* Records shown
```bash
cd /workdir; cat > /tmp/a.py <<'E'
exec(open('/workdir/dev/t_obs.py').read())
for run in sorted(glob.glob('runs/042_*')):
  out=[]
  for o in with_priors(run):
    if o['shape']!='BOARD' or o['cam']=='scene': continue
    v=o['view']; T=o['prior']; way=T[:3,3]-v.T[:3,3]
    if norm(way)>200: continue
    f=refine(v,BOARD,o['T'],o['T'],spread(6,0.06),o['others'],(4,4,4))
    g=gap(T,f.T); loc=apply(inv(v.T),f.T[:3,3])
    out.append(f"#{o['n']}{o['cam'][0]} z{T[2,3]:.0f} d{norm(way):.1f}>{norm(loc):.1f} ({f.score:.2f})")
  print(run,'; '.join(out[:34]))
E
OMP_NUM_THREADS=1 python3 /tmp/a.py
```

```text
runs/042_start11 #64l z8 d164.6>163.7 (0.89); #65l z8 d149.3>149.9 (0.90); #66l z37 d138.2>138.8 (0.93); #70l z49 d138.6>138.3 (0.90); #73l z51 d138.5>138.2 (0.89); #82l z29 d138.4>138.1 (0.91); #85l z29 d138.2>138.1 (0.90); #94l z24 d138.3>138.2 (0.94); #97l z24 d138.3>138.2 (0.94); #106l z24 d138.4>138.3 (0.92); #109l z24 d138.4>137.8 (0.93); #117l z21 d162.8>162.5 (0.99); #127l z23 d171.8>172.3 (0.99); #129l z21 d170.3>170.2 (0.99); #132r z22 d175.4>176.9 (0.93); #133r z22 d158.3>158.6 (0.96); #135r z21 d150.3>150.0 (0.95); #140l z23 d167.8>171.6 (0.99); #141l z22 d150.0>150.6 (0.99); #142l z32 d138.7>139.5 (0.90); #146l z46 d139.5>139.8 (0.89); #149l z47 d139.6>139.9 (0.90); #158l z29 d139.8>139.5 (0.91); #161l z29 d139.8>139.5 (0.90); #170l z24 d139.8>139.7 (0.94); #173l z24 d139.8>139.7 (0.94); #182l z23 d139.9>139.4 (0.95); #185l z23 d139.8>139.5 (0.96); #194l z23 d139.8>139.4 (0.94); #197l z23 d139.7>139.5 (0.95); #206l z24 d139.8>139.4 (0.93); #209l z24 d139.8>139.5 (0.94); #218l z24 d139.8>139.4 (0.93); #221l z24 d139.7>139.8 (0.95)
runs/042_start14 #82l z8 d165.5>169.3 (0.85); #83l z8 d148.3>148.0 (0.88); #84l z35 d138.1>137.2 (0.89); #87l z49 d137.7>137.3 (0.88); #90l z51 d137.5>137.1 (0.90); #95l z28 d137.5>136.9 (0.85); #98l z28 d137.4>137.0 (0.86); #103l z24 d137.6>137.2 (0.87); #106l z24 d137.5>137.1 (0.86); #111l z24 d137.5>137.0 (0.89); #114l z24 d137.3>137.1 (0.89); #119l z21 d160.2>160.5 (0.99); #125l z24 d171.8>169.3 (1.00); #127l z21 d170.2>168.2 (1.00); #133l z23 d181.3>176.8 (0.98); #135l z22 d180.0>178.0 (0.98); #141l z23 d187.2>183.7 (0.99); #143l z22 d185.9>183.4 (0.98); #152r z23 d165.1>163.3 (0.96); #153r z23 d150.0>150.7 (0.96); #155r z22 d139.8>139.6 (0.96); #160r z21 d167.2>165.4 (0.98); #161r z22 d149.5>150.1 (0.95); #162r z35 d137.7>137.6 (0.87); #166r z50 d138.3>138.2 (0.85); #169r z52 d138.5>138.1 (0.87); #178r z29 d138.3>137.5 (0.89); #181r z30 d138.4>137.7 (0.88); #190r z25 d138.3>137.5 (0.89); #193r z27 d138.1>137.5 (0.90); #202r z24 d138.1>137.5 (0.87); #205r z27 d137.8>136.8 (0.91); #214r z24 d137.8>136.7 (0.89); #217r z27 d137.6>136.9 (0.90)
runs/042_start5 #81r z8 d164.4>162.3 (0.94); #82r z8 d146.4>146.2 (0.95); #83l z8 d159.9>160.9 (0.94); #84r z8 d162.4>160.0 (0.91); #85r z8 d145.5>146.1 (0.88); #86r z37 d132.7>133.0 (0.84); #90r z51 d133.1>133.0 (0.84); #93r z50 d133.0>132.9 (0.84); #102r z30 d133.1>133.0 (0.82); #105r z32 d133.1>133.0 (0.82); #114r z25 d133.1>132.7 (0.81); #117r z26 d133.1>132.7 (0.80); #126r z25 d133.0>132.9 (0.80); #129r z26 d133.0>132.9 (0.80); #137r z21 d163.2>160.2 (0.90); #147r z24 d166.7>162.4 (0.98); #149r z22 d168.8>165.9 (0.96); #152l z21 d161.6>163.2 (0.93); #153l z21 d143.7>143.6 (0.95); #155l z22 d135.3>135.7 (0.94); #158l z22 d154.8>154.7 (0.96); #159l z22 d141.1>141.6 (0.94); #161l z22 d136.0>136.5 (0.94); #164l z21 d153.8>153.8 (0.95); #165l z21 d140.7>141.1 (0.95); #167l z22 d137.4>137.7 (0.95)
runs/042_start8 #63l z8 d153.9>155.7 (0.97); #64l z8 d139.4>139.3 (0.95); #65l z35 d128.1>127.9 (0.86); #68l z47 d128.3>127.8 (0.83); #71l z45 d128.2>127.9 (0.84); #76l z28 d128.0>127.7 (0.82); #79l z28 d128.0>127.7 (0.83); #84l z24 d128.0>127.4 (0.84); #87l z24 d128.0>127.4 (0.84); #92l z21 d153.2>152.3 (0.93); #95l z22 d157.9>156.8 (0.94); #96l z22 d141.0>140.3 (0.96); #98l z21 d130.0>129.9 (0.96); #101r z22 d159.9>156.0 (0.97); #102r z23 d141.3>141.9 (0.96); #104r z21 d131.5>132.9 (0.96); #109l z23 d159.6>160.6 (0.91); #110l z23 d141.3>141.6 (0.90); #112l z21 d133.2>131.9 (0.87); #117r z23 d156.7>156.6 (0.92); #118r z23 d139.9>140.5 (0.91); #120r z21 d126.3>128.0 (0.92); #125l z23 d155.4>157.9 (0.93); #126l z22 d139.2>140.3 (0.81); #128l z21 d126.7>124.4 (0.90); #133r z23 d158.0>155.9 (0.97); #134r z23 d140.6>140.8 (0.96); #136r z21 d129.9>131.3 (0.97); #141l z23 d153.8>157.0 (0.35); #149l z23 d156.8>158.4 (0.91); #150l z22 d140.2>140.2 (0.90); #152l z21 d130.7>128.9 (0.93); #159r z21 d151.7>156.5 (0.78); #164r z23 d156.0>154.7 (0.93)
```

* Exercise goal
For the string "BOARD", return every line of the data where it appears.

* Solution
    if o['shape']!='BOARD' or o['cam']=='scene': continue
    f=refine(v,BOARD,o['T'],o['T'],spread(6,0.06),o['others'],(4,4,4))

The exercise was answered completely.